Symposium in Kassel, July, 5 - 6 , 2024
In recent research on contemporary art, the category of form has once again been given greater consideration. Current positions take a decidedly political approach to form, thereby overcoming traditional (and often unjustly branded as apolitical) notions of aesthetic formalism. The symposium follows this impulse and combines it with the assumption that form cannot be thought of merely as an aesthetic phenomenon, but that as such it is always also a social form. This approach makes it possible to break down very different problems of contemporary art in a new way. These include, for example, the exhibition form of contemporary art, questions of value form, infrastructural conditions and reified working conditions, the (mimetic) relationship between social reality and artwork. It is precisely by understanding form as a social form that aspects such as race, class and gender can be addressed, which are inscribed in the artworks as social contexts in the same way that they shape their content.

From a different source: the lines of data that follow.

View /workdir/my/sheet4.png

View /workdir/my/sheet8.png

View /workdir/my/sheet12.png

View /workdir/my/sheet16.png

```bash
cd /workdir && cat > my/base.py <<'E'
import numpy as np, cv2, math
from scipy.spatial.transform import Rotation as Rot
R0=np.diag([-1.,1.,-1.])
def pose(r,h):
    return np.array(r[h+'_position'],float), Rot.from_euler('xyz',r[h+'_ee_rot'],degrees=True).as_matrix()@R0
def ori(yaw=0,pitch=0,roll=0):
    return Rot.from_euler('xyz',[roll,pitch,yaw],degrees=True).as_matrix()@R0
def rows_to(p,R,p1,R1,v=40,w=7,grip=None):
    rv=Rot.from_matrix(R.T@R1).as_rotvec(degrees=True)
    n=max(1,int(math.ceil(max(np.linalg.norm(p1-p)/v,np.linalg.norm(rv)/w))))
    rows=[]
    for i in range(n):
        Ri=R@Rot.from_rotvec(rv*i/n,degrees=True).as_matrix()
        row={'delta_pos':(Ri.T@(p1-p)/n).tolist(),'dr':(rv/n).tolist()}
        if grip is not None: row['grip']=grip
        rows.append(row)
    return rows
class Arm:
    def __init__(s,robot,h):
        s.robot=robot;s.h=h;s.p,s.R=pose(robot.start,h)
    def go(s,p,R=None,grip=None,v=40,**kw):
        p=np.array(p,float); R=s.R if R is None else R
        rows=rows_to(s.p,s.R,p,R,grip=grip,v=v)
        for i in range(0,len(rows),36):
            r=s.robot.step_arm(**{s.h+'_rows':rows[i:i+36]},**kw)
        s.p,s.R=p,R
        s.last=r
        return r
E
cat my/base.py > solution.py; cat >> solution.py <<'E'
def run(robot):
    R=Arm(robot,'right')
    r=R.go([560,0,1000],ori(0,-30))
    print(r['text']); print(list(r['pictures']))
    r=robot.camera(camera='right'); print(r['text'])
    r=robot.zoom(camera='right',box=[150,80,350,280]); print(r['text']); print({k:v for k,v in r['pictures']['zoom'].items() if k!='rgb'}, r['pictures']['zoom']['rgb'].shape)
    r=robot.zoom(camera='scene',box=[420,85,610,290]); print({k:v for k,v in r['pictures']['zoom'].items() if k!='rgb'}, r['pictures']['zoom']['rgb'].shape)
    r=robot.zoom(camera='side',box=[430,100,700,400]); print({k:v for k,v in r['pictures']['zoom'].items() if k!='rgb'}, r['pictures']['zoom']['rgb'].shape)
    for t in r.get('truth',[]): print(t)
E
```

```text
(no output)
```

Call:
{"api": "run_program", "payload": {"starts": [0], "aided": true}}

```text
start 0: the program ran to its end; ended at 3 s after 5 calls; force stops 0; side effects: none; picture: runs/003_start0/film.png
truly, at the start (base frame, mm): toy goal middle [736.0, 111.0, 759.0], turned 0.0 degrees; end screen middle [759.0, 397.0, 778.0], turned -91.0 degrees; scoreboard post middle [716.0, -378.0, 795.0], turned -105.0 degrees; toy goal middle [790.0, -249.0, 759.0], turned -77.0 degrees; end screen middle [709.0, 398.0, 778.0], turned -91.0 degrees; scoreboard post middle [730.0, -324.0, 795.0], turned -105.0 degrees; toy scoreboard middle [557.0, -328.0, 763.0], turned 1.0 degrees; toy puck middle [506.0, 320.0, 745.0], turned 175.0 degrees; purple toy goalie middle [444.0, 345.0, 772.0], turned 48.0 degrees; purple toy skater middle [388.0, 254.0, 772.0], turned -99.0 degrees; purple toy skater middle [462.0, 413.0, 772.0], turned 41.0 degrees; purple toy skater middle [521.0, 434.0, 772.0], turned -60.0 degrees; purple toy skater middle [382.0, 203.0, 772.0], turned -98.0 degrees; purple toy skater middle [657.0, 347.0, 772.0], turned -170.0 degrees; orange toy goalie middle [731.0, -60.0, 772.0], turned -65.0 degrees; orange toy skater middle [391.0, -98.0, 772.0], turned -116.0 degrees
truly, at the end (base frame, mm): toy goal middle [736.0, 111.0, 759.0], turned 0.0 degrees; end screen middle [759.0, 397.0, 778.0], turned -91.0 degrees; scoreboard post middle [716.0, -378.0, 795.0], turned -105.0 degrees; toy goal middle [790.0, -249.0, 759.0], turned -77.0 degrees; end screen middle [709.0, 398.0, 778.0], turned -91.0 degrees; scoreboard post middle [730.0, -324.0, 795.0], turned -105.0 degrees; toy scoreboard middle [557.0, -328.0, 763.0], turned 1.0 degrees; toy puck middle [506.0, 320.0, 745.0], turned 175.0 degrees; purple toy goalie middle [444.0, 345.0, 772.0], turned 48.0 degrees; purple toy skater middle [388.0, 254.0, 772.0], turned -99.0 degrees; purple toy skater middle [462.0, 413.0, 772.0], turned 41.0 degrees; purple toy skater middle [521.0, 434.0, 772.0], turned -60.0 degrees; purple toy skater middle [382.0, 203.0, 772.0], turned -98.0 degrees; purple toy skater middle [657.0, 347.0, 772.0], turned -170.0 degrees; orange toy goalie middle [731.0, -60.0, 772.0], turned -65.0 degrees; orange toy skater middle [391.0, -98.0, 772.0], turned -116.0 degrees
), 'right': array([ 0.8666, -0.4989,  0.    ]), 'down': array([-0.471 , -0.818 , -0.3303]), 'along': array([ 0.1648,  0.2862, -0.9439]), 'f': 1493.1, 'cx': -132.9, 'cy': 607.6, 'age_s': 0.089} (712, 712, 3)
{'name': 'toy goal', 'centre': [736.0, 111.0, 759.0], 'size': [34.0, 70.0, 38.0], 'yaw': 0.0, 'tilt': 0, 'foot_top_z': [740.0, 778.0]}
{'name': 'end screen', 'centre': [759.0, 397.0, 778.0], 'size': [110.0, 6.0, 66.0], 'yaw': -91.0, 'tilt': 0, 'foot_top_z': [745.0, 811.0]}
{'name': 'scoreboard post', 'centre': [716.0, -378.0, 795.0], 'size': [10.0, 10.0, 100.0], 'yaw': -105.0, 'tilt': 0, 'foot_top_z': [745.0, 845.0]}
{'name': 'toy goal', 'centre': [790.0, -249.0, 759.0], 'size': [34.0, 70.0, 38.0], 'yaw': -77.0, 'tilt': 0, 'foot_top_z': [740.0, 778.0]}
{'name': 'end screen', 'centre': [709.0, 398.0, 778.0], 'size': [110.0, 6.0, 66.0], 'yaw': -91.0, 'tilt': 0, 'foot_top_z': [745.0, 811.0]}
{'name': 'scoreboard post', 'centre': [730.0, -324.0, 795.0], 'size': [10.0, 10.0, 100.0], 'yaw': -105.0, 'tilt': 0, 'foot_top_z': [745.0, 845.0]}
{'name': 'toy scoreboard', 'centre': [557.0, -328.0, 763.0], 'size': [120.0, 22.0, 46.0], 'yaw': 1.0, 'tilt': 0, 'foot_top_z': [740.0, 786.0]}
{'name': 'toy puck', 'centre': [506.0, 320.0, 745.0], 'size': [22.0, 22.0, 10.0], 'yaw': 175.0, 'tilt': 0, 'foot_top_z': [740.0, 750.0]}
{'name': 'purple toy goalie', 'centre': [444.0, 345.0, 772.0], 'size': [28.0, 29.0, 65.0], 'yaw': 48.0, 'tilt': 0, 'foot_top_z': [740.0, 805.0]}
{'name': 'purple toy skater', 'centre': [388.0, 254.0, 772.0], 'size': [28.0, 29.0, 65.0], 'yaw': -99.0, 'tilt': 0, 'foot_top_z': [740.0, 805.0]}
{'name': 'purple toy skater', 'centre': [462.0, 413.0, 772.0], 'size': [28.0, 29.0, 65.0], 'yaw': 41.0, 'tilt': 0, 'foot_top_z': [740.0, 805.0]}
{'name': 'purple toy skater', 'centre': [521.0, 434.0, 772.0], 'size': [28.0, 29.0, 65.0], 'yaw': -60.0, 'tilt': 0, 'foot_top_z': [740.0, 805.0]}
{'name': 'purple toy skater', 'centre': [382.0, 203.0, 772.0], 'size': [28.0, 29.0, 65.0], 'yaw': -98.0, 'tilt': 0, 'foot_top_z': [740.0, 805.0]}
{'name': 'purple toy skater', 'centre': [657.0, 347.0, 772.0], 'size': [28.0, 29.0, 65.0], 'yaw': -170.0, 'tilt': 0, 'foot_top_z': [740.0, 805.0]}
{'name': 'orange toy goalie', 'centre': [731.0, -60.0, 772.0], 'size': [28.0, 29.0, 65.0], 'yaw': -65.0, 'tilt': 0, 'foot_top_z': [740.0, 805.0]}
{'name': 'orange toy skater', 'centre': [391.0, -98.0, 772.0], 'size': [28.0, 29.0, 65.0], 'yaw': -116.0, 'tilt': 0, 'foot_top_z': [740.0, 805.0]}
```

The topic of the symposium ties in with relevant debates of recent years. These include, for example, the proposal to replace the concept of “format” with that of “medium” in order to do justice to the digital conditions of contemporary art. Or even the consideration of localizing the category of form not only in art but also in everyday patterns of social order. However, the expansion of the category of form does not mean its dissolution. Rather, the scattered debates (in which the concept of form itself is sometimes explicitly avoided) show that the category of form must be supplemented by aspects of mediation through and as form. For it is only in its made-ness and as through form that the autonomy of art is articulated. While the symposium will focus on contemporary art and current theoretical developments, it will also revisit (forgotten) formalist traditions and make them productive for the present.
The symposium is dedicated to the memory of Marina Vishmidt (1976–2024), who planned to speak at the symposium and who remains an inspiration for thinking about form as social form.